The Austro-Hungarian Empire was forced to use five corps with a collective strength of 153,300 soldiers and 112 guns to subdue Bosnia and Herzegovina. The General Staff estimated there were 79,000 armed insurgents assisted (illegally) by 13,800 regular Ottoman soldiers with about 77 guns. Total Austro-Hungarian losses were almost 5,200: 946 dead, 272 missing, and 3,980 wounded. The unexpected violence of the campaign led to recriminations between commanders and political leaders. There is no reliable estimate of Bosnian or Ottoman losses. During the campaign, an article in the German-language Hungarian newspaper Pester Lloyd criticising the army's preparedness for the occupation was censored on the orders of Emperor-King Franz Joseph.

==Aftermath==

Following the occupation of Bosnia and Herzegovina, Austria-Hungary also occupied the Sanjak of Novi Pazar on September 10, 1879, implementing another one of the conclusions of the Congress of Berlin.
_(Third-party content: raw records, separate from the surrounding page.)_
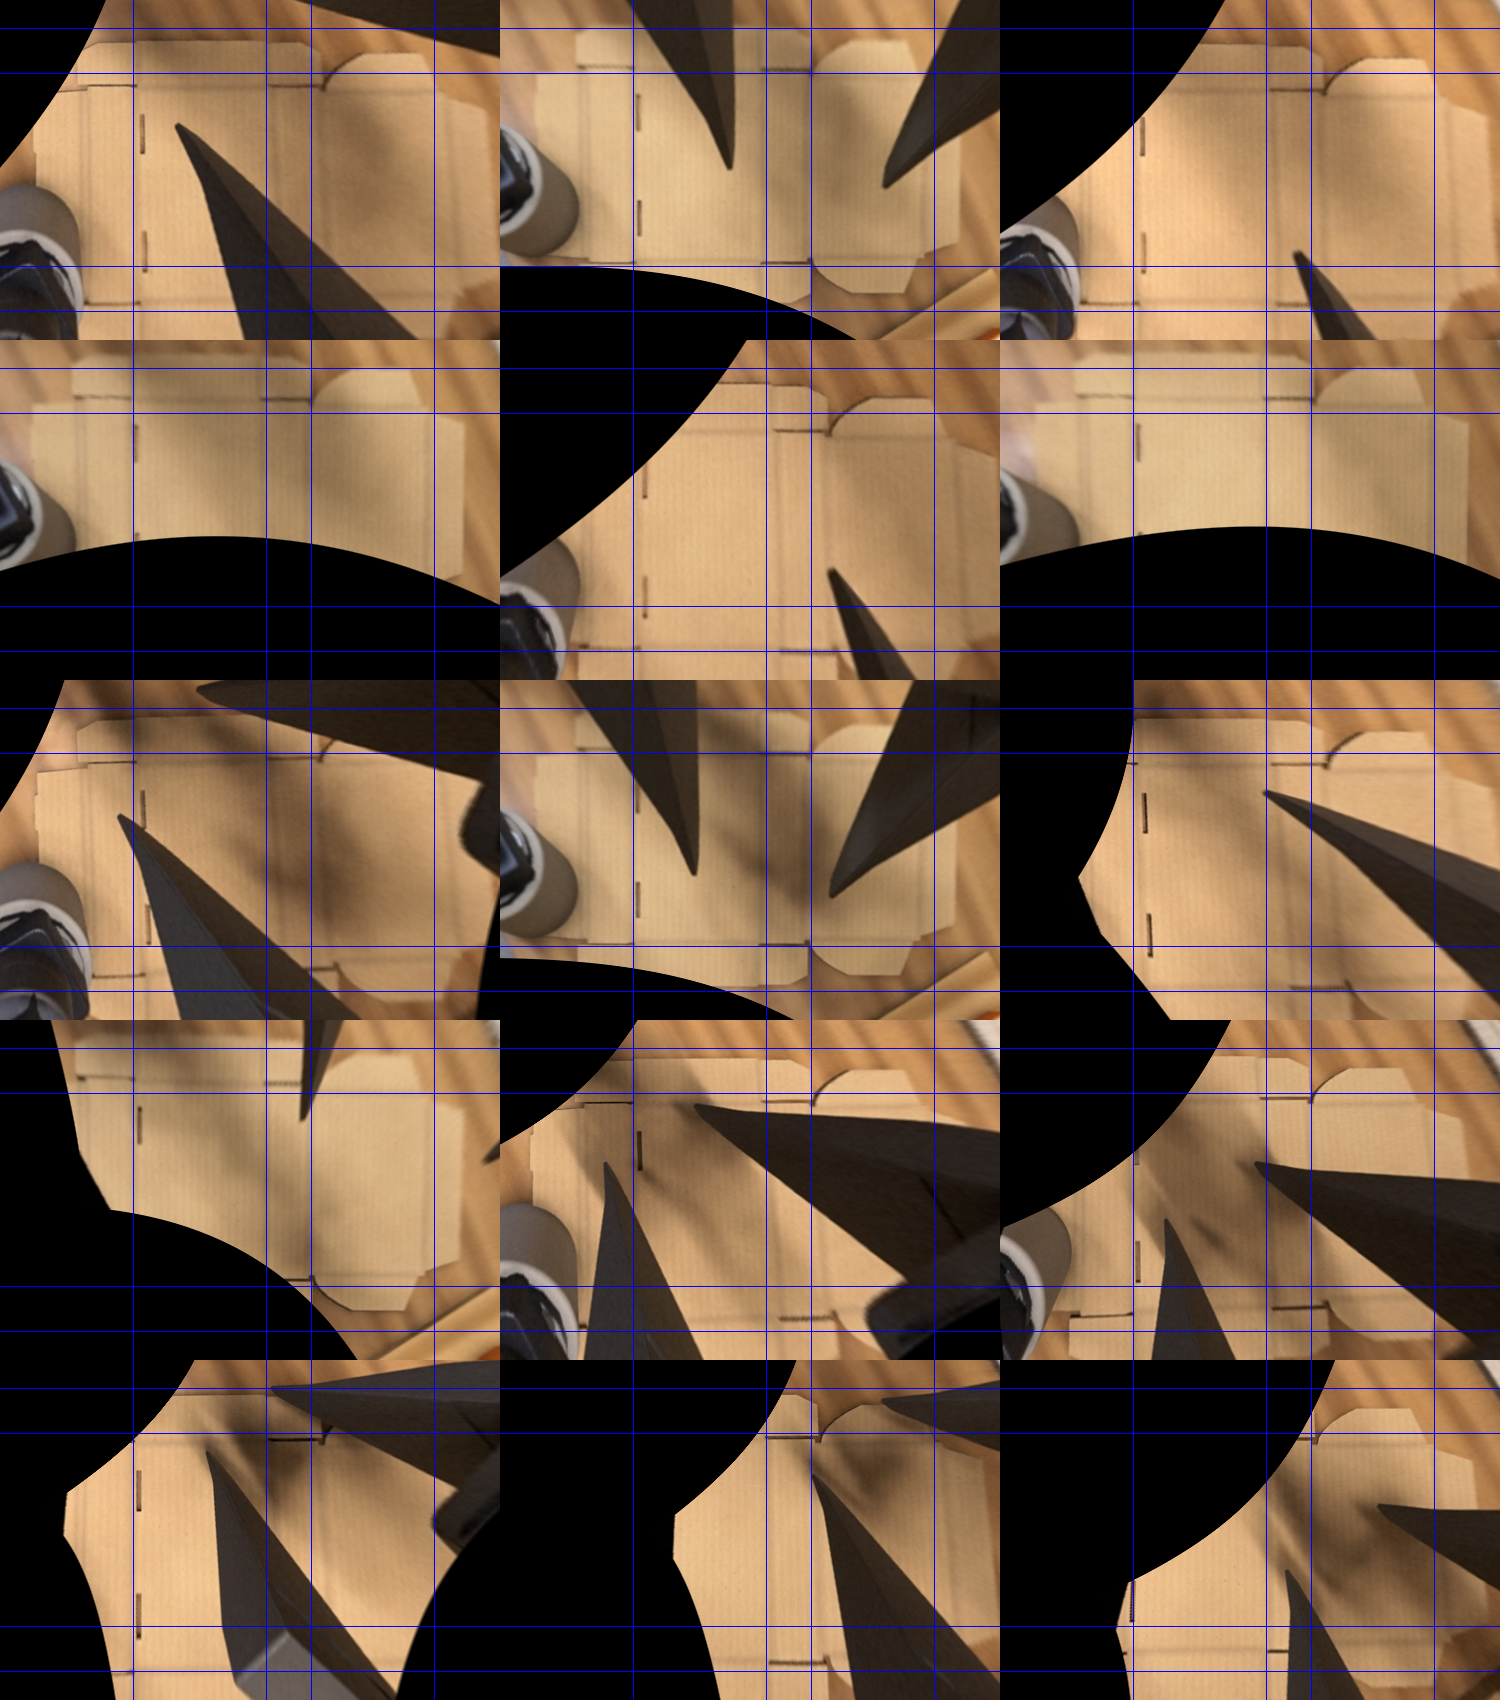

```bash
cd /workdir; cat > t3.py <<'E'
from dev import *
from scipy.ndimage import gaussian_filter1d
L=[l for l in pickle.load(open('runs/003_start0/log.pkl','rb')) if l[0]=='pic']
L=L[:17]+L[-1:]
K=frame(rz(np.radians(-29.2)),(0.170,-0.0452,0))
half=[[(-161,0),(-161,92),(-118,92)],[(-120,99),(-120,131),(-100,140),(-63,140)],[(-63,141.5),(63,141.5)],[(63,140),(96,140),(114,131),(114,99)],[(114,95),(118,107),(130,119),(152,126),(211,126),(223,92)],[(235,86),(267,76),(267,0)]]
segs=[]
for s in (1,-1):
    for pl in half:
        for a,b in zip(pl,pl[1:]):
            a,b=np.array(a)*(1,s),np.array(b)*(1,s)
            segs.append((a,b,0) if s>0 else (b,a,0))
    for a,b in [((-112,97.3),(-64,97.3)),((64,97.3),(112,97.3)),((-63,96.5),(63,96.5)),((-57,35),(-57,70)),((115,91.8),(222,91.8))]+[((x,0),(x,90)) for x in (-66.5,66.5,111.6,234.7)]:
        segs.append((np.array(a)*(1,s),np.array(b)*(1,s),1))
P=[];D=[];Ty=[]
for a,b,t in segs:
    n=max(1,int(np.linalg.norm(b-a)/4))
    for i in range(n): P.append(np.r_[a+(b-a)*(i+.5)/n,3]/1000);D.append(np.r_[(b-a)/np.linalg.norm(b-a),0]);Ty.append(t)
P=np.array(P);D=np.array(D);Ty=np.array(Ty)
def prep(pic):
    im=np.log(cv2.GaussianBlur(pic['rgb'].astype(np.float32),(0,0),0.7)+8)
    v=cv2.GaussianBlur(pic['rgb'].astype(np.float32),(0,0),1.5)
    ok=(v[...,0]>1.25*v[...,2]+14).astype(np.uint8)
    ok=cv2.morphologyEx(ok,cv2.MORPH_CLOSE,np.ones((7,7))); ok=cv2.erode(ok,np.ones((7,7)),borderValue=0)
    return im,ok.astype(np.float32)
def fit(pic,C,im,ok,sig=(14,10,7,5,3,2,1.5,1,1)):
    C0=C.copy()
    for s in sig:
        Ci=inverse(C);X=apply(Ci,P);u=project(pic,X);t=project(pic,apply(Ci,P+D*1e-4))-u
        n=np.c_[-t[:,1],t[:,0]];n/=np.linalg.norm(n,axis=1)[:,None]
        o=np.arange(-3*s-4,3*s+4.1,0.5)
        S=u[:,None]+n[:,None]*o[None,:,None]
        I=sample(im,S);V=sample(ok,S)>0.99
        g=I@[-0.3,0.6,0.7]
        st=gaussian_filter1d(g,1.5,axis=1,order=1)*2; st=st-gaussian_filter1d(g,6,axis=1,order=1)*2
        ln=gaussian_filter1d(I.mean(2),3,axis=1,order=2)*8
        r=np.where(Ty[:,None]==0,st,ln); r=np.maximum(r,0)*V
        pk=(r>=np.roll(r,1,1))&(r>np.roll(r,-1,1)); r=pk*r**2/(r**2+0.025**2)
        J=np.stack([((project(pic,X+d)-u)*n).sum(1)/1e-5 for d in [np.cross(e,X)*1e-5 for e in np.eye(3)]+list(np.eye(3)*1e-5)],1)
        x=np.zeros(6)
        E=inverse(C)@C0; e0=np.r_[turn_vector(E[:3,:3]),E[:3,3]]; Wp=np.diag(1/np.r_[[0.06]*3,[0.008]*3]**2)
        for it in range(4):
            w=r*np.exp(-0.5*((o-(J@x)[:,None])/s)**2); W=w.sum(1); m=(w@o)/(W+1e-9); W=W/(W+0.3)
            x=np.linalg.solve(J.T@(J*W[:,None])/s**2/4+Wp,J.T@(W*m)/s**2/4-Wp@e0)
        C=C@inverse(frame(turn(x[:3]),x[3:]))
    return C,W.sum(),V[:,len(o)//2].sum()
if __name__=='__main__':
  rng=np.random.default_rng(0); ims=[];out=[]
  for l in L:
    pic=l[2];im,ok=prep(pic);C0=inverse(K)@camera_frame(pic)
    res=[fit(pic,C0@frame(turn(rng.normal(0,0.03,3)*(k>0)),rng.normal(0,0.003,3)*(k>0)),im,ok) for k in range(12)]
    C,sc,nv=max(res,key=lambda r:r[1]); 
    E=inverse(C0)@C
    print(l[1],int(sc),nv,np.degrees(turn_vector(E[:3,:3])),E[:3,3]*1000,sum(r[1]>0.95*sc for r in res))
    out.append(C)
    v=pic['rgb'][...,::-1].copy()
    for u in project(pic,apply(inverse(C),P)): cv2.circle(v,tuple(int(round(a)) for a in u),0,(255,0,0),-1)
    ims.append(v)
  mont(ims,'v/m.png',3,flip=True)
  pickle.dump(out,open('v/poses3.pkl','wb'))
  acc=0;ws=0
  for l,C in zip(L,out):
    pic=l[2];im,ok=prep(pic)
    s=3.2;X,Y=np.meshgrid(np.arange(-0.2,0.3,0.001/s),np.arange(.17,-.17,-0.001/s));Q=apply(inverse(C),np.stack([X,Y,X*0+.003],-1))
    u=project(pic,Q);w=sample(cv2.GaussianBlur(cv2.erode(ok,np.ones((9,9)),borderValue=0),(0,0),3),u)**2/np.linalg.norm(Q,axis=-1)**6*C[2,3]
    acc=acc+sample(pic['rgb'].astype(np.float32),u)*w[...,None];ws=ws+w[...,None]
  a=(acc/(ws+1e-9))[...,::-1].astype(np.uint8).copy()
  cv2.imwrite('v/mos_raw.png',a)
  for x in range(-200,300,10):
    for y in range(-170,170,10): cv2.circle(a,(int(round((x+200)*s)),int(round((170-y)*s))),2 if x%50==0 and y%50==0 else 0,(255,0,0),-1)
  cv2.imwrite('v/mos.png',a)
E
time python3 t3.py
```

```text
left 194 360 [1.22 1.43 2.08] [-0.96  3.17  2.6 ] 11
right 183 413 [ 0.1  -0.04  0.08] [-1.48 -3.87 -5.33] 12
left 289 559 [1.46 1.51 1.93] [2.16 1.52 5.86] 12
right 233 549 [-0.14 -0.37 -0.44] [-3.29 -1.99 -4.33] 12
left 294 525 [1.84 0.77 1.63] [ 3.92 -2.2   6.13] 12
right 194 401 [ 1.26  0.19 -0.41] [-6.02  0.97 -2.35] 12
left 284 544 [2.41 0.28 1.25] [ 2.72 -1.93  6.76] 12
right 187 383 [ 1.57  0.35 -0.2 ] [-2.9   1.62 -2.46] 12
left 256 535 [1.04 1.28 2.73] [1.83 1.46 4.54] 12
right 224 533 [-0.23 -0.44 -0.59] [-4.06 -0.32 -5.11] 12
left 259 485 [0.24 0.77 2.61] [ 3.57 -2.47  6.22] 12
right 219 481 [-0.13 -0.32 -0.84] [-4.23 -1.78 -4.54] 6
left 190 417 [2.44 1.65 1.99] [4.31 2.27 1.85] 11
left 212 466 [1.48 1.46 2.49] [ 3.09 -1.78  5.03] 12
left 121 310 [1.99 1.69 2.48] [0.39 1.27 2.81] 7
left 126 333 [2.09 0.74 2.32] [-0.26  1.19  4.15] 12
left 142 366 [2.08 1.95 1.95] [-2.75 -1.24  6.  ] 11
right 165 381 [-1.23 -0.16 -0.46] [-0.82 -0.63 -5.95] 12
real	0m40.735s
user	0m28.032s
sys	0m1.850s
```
Tensions remained in certain parts of the country (particularly Herzegovina) and a mass emigration of predominantly Muslim dissidents occurred. However, a state of relative stability was reached soon enough and Austro-Hungarian authorities were able to embark on a number of social and administrative reforms which intended to make Bosnia and Herzegovina into a "model colony". With the aim of establishing the province as a stable political model that would help dissipate rising South Slav nationalism, Habsburg rule did much to codify laws, to introduce new political practices, and generally to provide for modernization.

==Legacy==
There is an exhibition in the Museum of Military History in Vienna about the 1878 campaign. It contains several items from the personal property of General Filipović, an insurgent banner and captured Ottoman weapons.